Starring: Riteish Deshmukh, Vivek Oberoi, Aftab Shivdasani, Arshad Warsi, Nargis Fakhri, Genelia D’Souza, Tusshar Kapoor, Elnaaz Norouzi, Shreya Sharma, Ruhi Singh
Director: Milap Zaveri
Rating: ★☆☆☆☆ (0.5 Stars)
A sex comedy operates on a simple premise: it uses sex, innuendo, and awkward situations to generate laughter. Mastii 4, the fourth installment of a franchise that began with 2004’s Masti, operates on an even simpler one: it mistakes relentless, jaw-dropping crudeness for humor. The result is a film that is not just unfunny, but an actively regressive, charmless, and offensive slog that feels painfully out of step with the times.
The plot—a term used generously—finds our perennial man-children Amar (Riteish Deshmukh), Meet (Vivek Oberoi), and Prem (Aftab Shivdasani) two decades deep into their “shaadi-is-barbaadi” philosophy. Their schtick remains unchanged: marriage is a prison, their wives are joy-killers, and their own happiness hinges on illicit sexual escapades. The problem is, the actors have visibly aged, lending a layer of profound sadness, rather than comedy, to their adolescent pursuits. The sight of grown men, with receding hairlines and life experience, still snickering at double-entendres about “lingams” and “chingams” is less a joke and more a depressing case of arrested development.
The narrative vehicle this time involves a convoluted “love visa” scheme, administered by the celestial (and utterly wasted) couple Kaamdev and Menaka (Arshad Warsi and Nargis Fakhri). It’s a flimsy pretext for the trio to seek extramarital affairs, which they inevitably bungle. The film then attempts a “role-reversal” where their wives consider the same, prompting our heroes to react with hypocritical horror. This isn’t satire; it’s a blatant endorsement of a toxic double standard, presented without irony or intelligence.
The humor, if one can call it that, is a bottomless pit of cringe. Prem, an animal mating expert, labels himself a “master-baiter.” The number sixty-nine is referenced with the subtlety of a sledgehammer. The film resorts to computer-generated animals humping humans for a gasp of shock value. Director Milap Zaveri’s script throws spaghetti at the wall—aiming cheap shots at gay people, the elderly, and the institution of marriage itself—hoping something, anything, will stick. Nothing does. It’s a puerile exercise in shock without wit, where every “joke” lands with a thud of embarrassment.
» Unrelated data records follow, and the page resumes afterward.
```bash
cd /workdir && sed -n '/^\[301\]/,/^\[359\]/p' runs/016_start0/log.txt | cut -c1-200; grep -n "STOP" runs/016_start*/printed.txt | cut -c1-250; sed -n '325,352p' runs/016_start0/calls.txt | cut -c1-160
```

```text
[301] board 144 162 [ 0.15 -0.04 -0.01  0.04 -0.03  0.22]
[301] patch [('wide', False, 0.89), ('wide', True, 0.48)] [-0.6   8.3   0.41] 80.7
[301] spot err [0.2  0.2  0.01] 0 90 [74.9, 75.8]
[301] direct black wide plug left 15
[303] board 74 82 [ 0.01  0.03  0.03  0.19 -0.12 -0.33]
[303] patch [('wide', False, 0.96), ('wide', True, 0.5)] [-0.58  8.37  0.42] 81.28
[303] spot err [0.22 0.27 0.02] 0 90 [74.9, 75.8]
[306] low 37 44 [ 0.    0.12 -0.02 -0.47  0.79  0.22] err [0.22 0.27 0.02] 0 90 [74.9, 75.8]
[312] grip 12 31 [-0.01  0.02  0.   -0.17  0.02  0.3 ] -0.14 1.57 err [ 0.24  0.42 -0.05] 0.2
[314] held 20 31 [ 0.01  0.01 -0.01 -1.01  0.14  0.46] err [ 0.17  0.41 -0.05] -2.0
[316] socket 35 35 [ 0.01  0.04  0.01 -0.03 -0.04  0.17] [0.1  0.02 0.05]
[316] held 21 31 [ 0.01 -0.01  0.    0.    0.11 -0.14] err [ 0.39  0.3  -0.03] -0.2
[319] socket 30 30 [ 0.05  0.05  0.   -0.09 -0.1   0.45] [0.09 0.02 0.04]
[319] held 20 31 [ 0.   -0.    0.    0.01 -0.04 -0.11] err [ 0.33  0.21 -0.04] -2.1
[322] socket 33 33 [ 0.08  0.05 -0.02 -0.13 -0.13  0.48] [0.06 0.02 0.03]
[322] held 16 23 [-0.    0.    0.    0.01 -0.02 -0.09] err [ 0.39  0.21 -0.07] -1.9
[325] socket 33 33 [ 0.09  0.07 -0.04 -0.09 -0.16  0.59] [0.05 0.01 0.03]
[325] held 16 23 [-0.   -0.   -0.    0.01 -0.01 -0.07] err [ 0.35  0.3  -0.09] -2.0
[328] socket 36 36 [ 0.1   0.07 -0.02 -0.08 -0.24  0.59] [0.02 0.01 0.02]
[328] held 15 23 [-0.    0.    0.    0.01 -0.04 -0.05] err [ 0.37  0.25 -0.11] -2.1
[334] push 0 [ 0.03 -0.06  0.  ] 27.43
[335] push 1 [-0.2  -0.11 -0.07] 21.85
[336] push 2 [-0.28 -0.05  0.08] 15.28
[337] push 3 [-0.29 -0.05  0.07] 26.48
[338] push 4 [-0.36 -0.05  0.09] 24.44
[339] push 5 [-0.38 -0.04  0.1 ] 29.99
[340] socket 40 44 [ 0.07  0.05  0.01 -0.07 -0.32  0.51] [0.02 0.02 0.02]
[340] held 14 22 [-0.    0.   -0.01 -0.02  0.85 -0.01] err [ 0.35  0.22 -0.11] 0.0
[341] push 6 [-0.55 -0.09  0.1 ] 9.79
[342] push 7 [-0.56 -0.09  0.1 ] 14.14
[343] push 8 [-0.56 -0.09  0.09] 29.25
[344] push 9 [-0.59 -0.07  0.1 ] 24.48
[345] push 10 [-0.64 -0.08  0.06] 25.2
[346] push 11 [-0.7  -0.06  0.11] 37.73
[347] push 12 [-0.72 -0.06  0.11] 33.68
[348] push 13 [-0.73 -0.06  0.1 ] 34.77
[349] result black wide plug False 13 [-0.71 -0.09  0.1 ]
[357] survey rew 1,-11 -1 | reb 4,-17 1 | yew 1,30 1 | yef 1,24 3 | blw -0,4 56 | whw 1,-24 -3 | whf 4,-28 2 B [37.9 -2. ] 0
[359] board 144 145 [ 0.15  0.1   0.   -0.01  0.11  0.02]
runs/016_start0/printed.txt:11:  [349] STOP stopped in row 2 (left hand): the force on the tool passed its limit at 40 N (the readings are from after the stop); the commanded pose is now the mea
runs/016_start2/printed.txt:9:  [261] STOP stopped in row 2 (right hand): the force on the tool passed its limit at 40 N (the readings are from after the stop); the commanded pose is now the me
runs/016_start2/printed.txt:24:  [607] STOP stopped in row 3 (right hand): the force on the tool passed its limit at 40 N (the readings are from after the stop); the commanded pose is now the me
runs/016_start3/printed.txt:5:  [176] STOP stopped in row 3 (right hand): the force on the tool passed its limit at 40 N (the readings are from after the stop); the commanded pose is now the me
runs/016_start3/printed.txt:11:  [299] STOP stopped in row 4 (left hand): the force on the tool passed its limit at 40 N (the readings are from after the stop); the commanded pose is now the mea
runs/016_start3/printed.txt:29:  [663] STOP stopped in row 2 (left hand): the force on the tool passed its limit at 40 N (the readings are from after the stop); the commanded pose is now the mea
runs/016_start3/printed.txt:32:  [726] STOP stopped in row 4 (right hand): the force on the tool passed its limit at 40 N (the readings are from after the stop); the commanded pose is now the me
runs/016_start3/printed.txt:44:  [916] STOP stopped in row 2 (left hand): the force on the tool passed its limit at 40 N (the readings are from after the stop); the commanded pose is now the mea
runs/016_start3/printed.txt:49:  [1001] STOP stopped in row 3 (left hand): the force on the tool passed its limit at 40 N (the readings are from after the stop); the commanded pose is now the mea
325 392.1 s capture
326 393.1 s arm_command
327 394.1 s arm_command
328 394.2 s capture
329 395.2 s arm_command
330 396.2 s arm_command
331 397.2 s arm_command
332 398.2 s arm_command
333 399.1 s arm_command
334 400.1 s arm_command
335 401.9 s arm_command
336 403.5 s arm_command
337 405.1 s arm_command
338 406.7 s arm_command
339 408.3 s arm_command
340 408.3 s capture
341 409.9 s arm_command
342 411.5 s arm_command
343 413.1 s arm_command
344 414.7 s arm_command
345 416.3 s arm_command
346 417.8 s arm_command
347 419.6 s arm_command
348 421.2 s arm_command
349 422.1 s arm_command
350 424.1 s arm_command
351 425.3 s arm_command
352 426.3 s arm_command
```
A special note must be made for the cameo by Tusshar Kapoor as a Russian thug named “Putinwa,” a moment so absurd and poorly conceived it feels like a scene from a different, equally bad movie, or perhaps a sign that the viewer has begun to dissociate from the trauma on screen.
The cast, many of whom are capable performers, are left stranded. Deshmukh, Oberoi, and Shivdasani go through motions that were stale ten years ago. Arshad Warsi’s comic timing is squandered. The female characters—played by Genelia D’Souza, Elnaaz Norouzi, Shreya Sharma, and Ruhi Singh—exist solely as nagging wives or objects of desire, with no agency or personality beyond their relationship to the male leads.
Verdict: Mastii 4 is more than just a bad film; it’s an artifact. It belongs to an era of comedy that modern audiences have rightly outgrown—one built on lazy stereotypes, gender hostility, and a pathological fear of maturity. It offers zero laughs, non-stop cringe, and a lingering sense of pity for everyone involved. The Masti series began with a hop and a skip, but with this fourth outing, it doesn’t just jump the shark; it nosedives into a abyss of creative bankruptcy. One can only hope this is the franchise’s final, definitive whimper.